The unbalanced nature of the UK economy and the rise of the super rich has had huge consequences for everything in this country: for how we conduct our politics, our media, and for arts and culture. Take the example of the debate on the non-doms. In the arts world this quickly became framed around the philanthropy and gifting from this narrow group to prestigious arts institutions and how this could be jeopardised by tax changes.
Paul Ruddick, chairman of the V&A (and a hedge fund manager) commented that the renovation of three of the V&A’s most important galleries in the last three years had been the product of the benevolence of non-doms and this could be threatened in future by government policy. He commented: “As we embark on the next phase of our programme, we are concerned that our ability to raise money will be severely affected by the proposed legislation.” (Daily Telegraph, February 13th 2008)
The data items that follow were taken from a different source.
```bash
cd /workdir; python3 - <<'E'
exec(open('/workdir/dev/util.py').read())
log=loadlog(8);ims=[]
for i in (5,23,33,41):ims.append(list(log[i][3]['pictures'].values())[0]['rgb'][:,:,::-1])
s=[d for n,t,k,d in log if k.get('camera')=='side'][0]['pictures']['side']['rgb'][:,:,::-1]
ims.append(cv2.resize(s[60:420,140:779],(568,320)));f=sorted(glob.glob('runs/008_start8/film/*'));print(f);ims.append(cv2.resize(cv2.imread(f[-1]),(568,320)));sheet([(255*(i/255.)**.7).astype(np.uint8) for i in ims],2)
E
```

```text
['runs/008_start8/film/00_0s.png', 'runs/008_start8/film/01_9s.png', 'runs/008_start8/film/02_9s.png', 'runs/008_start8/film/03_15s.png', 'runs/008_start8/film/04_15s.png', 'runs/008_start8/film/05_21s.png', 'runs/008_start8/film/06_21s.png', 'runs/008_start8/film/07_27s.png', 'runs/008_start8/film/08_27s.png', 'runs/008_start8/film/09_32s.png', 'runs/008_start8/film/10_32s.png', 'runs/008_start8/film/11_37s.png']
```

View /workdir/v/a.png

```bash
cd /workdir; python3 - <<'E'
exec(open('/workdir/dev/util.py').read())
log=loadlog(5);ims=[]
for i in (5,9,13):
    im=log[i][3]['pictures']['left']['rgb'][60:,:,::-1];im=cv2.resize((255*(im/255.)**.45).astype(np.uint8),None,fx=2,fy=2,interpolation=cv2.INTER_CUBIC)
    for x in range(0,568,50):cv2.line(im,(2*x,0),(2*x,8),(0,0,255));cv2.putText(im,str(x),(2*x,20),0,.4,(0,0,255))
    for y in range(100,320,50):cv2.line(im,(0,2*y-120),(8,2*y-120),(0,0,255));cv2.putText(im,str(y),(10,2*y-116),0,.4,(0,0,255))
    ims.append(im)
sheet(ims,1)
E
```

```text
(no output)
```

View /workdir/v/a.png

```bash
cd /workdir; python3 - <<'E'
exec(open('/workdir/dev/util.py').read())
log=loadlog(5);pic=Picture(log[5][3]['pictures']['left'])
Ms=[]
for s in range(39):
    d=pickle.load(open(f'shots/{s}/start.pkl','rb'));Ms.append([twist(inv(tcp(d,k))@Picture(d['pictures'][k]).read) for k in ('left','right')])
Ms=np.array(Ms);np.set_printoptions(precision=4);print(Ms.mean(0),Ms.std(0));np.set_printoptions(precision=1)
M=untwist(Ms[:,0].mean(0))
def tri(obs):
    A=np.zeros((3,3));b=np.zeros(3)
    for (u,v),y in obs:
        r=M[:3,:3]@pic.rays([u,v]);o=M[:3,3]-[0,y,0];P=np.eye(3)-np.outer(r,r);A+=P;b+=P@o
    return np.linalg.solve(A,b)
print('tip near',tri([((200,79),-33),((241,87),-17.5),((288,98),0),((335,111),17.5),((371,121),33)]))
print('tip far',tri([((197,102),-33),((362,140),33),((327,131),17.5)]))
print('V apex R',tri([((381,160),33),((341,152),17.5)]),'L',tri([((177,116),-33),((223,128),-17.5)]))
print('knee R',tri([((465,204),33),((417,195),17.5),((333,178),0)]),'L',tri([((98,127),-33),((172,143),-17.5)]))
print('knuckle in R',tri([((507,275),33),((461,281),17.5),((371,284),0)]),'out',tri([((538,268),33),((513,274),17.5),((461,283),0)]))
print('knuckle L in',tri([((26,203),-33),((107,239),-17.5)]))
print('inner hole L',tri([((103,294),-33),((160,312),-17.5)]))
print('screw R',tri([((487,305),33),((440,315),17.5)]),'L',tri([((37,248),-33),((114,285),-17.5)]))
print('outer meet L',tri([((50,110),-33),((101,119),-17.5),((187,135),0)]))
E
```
Art as a Playground: ‘I See, I Love, I Buy’
This corrosive approach does not just have consequences for the practicalities of featherbedding the non-doms but spreads to our wider cultural environment. Economic liberalism begets cultural neo-liberalism begets personal neo-liberalism.
Take the Frieze Art Fair, set up in 2003 by Matthew Slotover and Amanda Sharp, following on from the success of freize magazine. It brings together around 150 of the world’s major contemporary art galleries in a climate of supposed ‘glamour’, ‘fun’ and ‘chicness’. The inaugural Fair was described by Adrian Searle: “At an art fair everything is reduced to the level of commodity, Fairs may be slightly grotesque, but they are also, in their way fun.” (The Guardian, October 20th 2003) This is one of the defining narratives of Frieze in the media – as The Times put it: “it’s great fun, as long as you don’t take it too seriously. Treat it like some glamorous jumble sale.” (October 12th 2006)
This seems a defensive and contradictory portrayal of Frieze, and one which implicitly acknowledges that something unedifying is at play. For Freize is more than about fun, but serious trade, transactions and money. It is a playground for adults where many of the deals done are international and where institutional monies like hedge funds have found a new prominence and patronage.
Frieze has champagne breakfasts, lavish, opulent receptions for collectors, celebrities and corporates, exclusive viewings and more much more. This is the artsworld entering into a very different world: a place which offers a mirror image of the narrow, narcissistic, selfish and asocial individualism of the City of London and finance capitalism.
This is the age of art under the patronage of celebrity whether it is Madonna or Elton John as the arbiters of taste. ‘I see, I love, I buy’ said the wife of a former investment banker (Daily Telegraph, January 5th 2005). This is buying art as a commodity and product, of the search for the ultimate pick-me up purchase, of art as a validation of self and ego, of art as status signifiers and getting the approval, or more accurately, envy of your friends. It is no wonder without getting into ‘style wars’ that such a culture produces so much ‘bad’ and ‘second rate’ art, as the global corporate class and rich want to be validated and believe they are exquisite connoisseurs of taste.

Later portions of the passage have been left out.